Menanggapi hal tersebut, Kepala Desa Sungai Petai, Rendi, menghargai niat baik ketiga pemuda tersebut yang datang langsung untuk menjelaskan serta meminta maaf kepada warga masyarakat.

Menurut Rendi, tindakan tersebut merupakan solusi yang tepat agar masalah tidak berkembang menjadi salah paham yang berlarut-larut di tengah masyarakat.

“Kami menghargai mereka yang hadir secara langsung untuk meminta maaf. Hal ini menunjukkan adanya kesadaran akan tanggung jawab atas informasi yang pernah beredar dan menyebabkan persepsi yang salah,” kata Rendi.

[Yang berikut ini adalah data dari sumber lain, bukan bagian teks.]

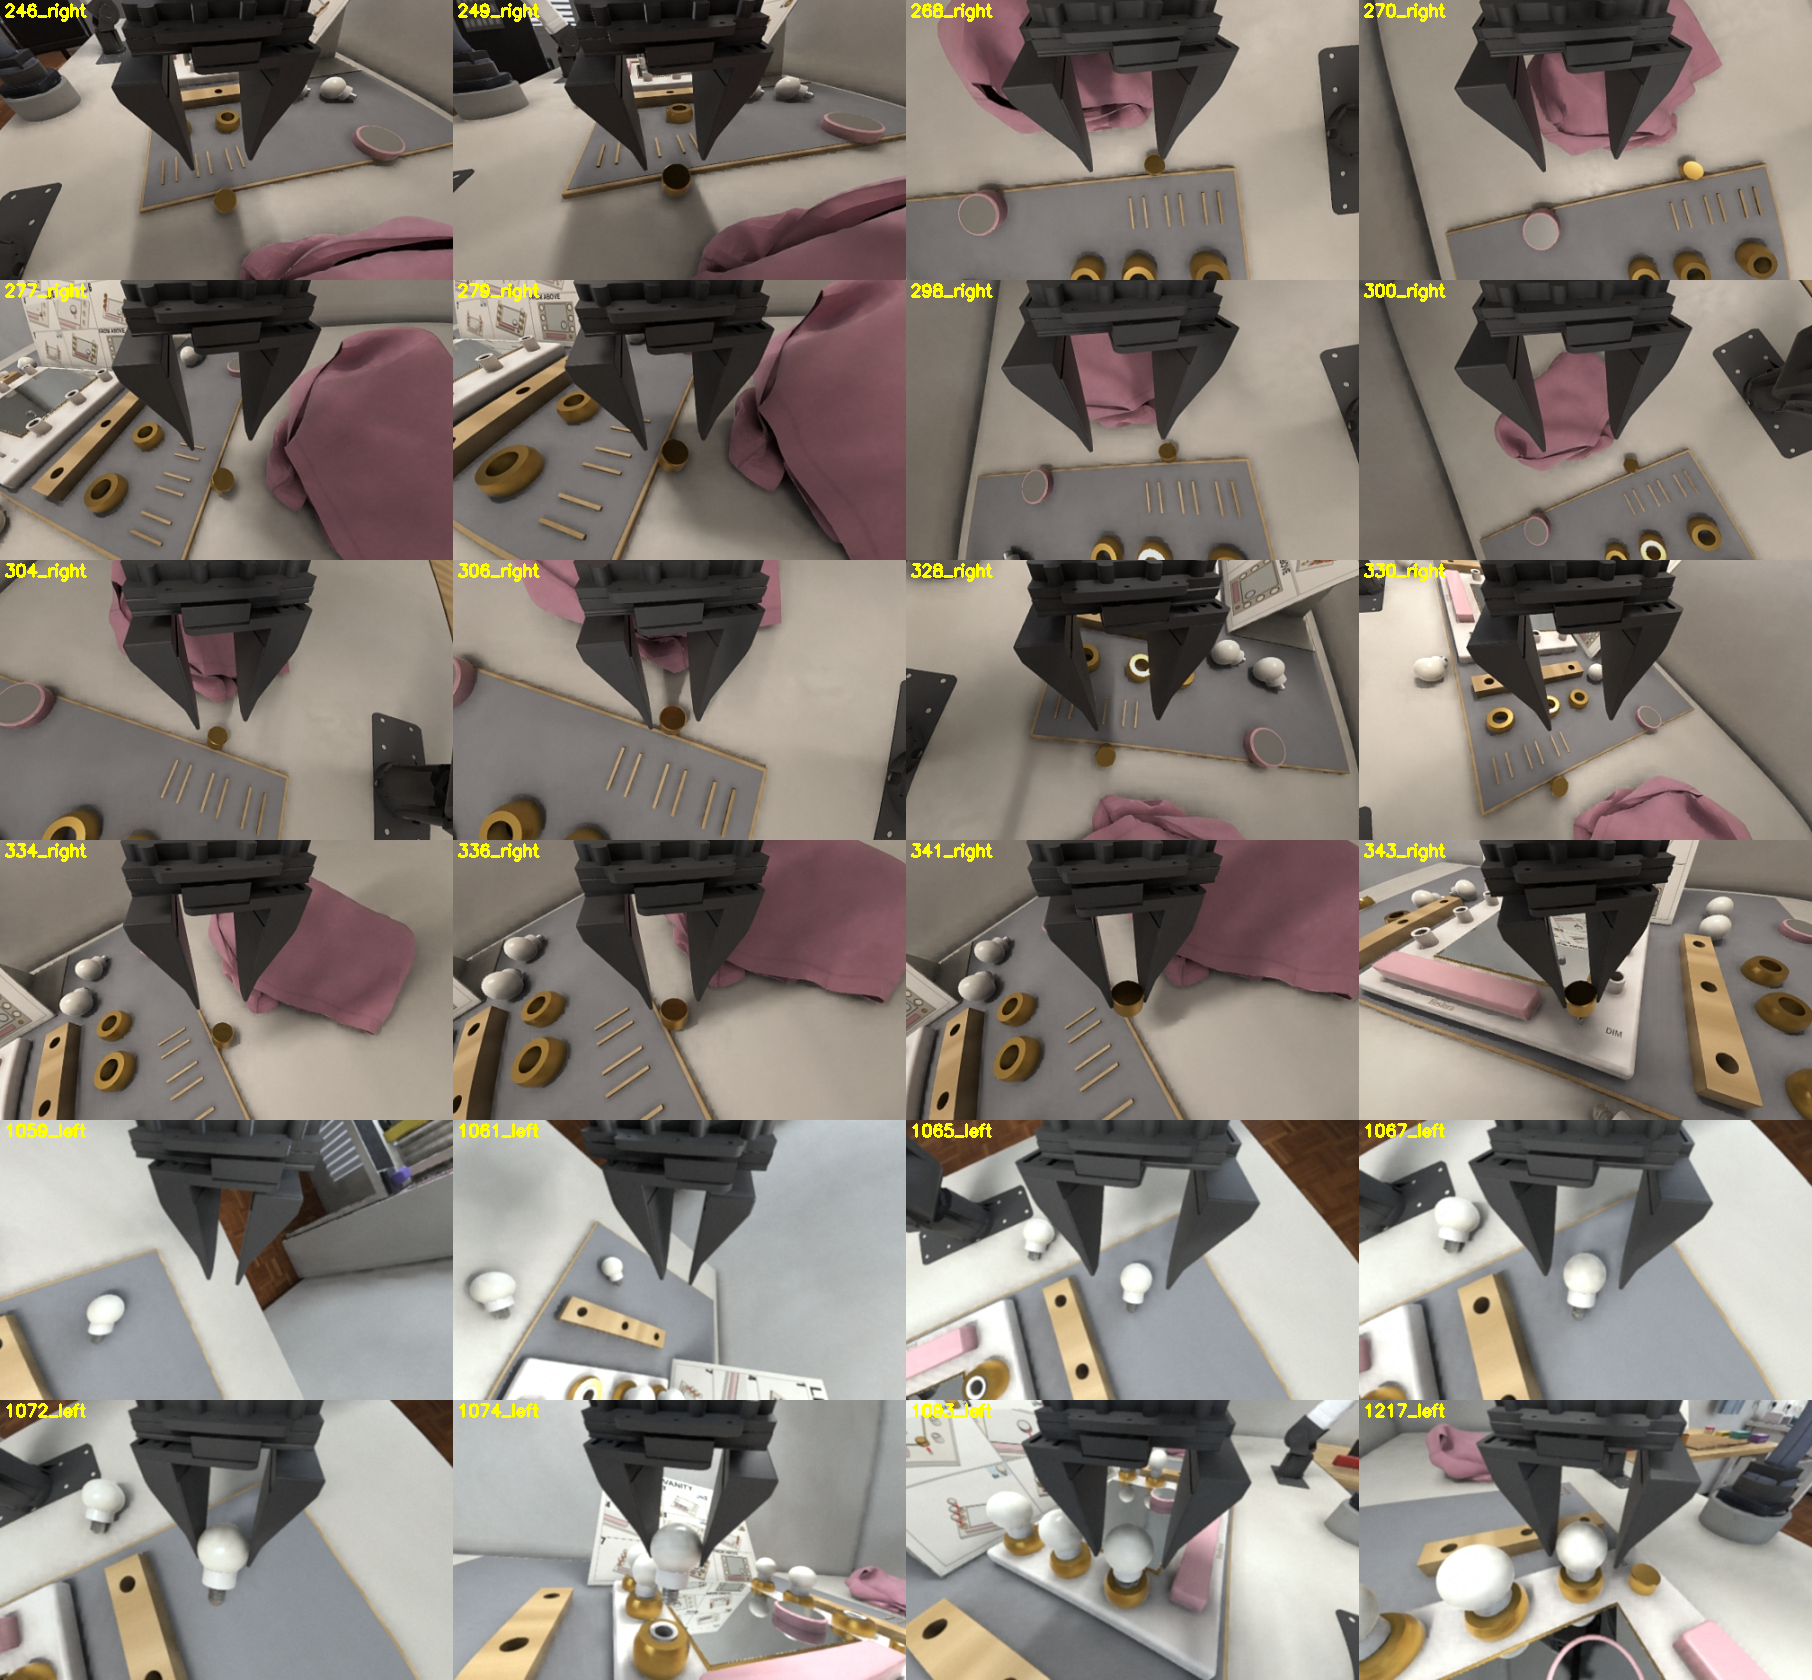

Selain menyampaikan permintaan maaf, ketiga pemuda tersebut juga berkomitmen untuk menghapus video yang sebelumnya diunggah ke akun media sosial karena dianggap telah menimbulkan kesalahpahaman mengenai lokasi pembangunan Gedung KDMP.

Berdasarkan pemeriksaan langsung di lokasi, cerita yang menyatakan Gedung KDMP berada di tengah hutan tidak sesuai dengan keadaan sebenarnya.

Posisi bangunan hanya berjarak sekitar 150 meter dari pemukiman penduduk dan terletak di area antara Dusun I Transbandep dan Dusun II Desa Sungai Petai.

Tokoh masyarakat Desa Sungai Petai, Lekat Imron, turut menyampaikan kekecewaannya terhadap munculnya video yang dianggap tidak mencerminkan kondisi sebenarnya dari lokasi pembangunan KDMP.

Menurutnya, penentuan lokasi pembangunan Gedung KDMP telah melalui musyawarah desa dan merupakan bagian dari rencana pemanfaatan wilayah agar pembangunan tidak terkonsentrasi di satu tempat.

“KDMP ini berada di kawasan desa, bukan di tengah hutan seperti yang disampaikan. Di sekitar lokasi masih terdapat penduduk yang tinggal dengan jarak sekitar 150 meter. Hal ini merupakan bagian dari program perluasan dan pengembangan Desa Sungai Petai,” ujar Lekat Imron.

Kejadian tersebut menjadi pelajaran bagi masyarakat untuk lebih waspada dalam menyusun dan menyebarkan konten di platform media sosial, khususnya yang berkaitan dengan informasi yang bersifat umum.

“Kami menerima permintaan maaf yang disampaikan ketiga pemuda ini, karena dilakukan secara terbuka dan diiringi niat tulus untuk memperbaiki informasi yang telah menyebar luas,” tutup Lekat Imron.